Namibian mines and energy minister, Tom Alweendo, explained that the reason for the increase in fuel price was due to oil companies being paid more for importing fuel into the country than they were being compensated for at the pump, which led to significant shortfalls, warranting an increase of fuel pump prices.
“Times are tough and mindful of the fact that oil price is the cornerstone of the global economy in that it is not just a cost at the pump to motorists, but also a cost factor in the price of numerous other commodities, from the food on our tables to flight tickets,” said Alweendo.
To make matters worse, the exchange rate between the Namibian Dollar and the US dollar has not been favourable in June either, as a major depreciation of R12.52 in May to R13.10 to the US dollar was recorded.
The Namibian Dollar is pegged one-on-one with the South African rand. Refined oil prices hovered above US$85 per barrel with net importers of oil feeling the pinch of the high prices.
But Schade says he does not expect oil price levels to go up over the next few months as fresh sanctions the US meted against Iran could affect oil production in that country.
He said Venezuela, another oil-producing country, was also facing problems with oil production and constraints in oil supply.
“In SADC, all countries importing oil will be affected by oil prices,” he said.
The Namibia Bus and Taxi Association’s acting president Jeffrey Platt said there would, however, be no immediate increase in bus or taxi fares, as the association was organising a conference with operators and owners countrywide.

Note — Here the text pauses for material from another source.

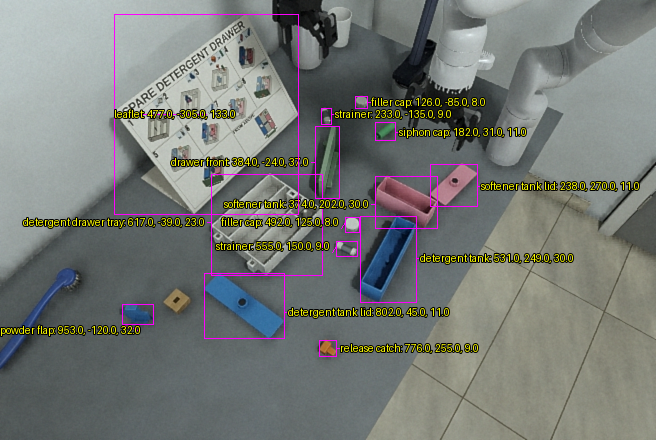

“We want everyone to bring their part. We know that drivers and owners of transport services are suffering because of the fuel hike,” he said, adding that tariff increases were imminent, as it has been more than three years since the association last increased fares.
Meanwhile, Platt has cautioned transport operators in Namibia not to increase fares, as that would be deemed illegal.
“We have to give notice to the Ministry of Mines and the Ministry of Works (and Transport) for the increment.
Just be patient – we are busy, it is an emergency,” he said.